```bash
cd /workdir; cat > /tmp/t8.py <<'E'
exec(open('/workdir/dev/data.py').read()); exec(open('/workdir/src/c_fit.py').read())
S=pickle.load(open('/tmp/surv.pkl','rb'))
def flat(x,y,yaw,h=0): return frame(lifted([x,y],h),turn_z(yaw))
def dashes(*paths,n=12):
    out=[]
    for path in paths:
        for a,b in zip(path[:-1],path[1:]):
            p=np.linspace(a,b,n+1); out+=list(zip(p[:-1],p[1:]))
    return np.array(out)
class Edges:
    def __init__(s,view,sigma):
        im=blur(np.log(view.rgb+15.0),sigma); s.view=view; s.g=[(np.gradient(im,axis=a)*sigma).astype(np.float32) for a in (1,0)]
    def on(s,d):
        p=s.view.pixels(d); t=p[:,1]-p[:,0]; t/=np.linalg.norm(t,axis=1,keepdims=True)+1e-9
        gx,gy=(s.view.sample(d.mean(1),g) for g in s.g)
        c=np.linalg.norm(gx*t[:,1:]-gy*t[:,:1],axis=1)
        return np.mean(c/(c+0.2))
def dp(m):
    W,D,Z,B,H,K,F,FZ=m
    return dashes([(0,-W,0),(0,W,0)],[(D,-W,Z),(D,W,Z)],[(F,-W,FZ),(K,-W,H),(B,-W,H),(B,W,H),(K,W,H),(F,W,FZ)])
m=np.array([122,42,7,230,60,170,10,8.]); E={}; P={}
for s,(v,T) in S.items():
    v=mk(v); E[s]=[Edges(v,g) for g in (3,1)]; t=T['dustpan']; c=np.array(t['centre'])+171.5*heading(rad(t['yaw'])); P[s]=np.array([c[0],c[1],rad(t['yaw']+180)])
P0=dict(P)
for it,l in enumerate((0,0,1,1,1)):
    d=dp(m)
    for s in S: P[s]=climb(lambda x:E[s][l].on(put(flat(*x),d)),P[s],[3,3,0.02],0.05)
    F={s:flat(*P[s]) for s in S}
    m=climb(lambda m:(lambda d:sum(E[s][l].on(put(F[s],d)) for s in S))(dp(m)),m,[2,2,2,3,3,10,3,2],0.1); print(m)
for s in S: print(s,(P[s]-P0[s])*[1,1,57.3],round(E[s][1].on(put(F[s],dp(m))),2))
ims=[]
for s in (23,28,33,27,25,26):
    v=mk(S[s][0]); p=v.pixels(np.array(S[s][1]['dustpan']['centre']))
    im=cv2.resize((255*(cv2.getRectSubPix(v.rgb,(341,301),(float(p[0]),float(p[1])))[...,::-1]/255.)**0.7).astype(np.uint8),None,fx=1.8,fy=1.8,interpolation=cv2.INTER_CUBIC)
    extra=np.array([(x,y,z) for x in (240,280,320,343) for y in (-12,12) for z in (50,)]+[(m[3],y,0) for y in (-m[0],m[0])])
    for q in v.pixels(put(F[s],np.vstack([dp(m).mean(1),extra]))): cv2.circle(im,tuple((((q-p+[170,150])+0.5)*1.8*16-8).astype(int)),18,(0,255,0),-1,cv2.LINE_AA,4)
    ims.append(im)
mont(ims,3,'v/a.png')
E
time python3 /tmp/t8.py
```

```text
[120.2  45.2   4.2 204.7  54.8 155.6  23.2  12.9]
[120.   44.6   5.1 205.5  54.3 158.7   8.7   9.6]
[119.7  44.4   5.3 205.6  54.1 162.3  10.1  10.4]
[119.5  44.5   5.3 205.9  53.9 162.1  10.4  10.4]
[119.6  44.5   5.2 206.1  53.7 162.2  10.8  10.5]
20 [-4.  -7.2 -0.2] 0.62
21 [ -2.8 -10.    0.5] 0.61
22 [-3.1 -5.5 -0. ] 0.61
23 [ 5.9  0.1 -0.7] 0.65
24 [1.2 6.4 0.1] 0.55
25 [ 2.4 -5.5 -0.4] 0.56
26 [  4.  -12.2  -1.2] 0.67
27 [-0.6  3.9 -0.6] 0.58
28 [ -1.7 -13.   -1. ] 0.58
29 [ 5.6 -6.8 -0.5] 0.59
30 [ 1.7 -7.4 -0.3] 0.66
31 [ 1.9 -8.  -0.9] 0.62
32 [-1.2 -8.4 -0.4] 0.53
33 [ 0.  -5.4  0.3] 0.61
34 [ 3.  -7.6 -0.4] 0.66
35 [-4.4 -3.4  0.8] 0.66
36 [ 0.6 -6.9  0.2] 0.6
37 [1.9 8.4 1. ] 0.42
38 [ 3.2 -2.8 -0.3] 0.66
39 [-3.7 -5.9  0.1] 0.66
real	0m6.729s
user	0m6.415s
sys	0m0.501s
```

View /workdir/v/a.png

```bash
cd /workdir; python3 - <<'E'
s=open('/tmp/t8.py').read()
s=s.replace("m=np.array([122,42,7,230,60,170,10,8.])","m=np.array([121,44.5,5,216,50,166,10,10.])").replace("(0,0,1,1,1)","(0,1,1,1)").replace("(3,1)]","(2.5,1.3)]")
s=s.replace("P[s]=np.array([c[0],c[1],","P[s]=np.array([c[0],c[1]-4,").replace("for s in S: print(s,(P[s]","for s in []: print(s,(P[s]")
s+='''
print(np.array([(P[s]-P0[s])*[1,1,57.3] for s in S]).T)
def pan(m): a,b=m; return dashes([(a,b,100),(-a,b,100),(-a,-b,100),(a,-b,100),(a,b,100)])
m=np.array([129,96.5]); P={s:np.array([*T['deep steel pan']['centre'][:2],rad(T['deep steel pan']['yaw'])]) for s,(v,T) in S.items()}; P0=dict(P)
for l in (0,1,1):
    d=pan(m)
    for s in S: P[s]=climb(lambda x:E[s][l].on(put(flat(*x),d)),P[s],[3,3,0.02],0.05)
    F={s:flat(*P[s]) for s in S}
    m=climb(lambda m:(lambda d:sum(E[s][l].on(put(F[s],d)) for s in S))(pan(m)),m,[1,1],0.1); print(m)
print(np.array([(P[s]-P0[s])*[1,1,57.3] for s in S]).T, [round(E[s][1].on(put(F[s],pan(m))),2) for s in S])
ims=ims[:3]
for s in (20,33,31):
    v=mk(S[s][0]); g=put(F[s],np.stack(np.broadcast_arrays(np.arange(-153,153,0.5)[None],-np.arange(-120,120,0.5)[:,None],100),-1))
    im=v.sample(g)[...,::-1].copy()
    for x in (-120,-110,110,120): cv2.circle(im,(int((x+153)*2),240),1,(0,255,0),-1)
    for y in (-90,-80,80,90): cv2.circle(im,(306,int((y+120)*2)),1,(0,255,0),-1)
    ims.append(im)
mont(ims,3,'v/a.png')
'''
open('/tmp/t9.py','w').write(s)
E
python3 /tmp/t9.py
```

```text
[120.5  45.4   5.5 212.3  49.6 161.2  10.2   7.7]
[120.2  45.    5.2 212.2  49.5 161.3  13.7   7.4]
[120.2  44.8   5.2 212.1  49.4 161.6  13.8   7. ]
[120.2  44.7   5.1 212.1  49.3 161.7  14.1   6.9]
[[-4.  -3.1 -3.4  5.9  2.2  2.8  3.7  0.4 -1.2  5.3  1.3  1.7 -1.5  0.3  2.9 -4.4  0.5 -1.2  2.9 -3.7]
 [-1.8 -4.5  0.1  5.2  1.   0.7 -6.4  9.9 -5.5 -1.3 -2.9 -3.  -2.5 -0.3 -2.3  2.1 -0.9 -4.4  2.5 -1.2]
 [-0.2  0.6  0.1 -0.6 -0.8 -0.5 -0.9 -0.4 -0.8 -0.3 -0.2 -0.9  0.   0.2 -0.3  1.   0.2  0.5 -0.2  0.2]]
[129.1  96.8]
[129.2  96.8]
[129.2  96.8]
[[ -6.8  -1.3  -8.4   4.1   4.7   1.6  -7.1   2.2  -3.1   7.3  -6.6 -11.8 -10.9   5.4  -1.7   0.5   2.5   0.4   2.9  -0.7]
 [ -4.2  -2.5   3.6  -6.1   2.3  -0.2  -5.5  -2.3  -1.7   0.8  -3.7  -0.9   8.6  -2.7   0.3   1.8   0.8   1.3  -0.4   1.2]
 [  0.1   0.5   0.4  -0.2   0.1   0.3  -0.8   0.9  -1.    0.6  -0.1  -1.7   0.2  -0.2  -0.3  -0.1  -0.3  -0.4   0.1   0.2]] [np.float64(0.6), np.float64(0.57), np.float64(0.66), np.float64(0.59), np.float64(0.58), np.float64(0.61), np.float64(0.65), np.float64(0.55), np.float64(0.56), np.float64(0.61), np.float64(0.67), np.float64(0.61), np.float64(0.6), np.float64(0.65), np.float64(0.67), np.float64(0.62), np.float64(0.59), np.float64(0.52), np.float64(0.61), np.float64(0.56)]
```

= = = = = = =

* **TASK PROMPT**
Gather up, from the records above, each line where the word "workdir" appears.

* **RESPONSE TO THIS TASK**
cd /workdir; cat > /tmp/t8.py <<'E'
exec(open('/workdir/dev/data.py').read()); exec(open('/workdir/src/c_fit.py').read())
View /workdir/v/a.png
cd /workdir; python3 - <<'E'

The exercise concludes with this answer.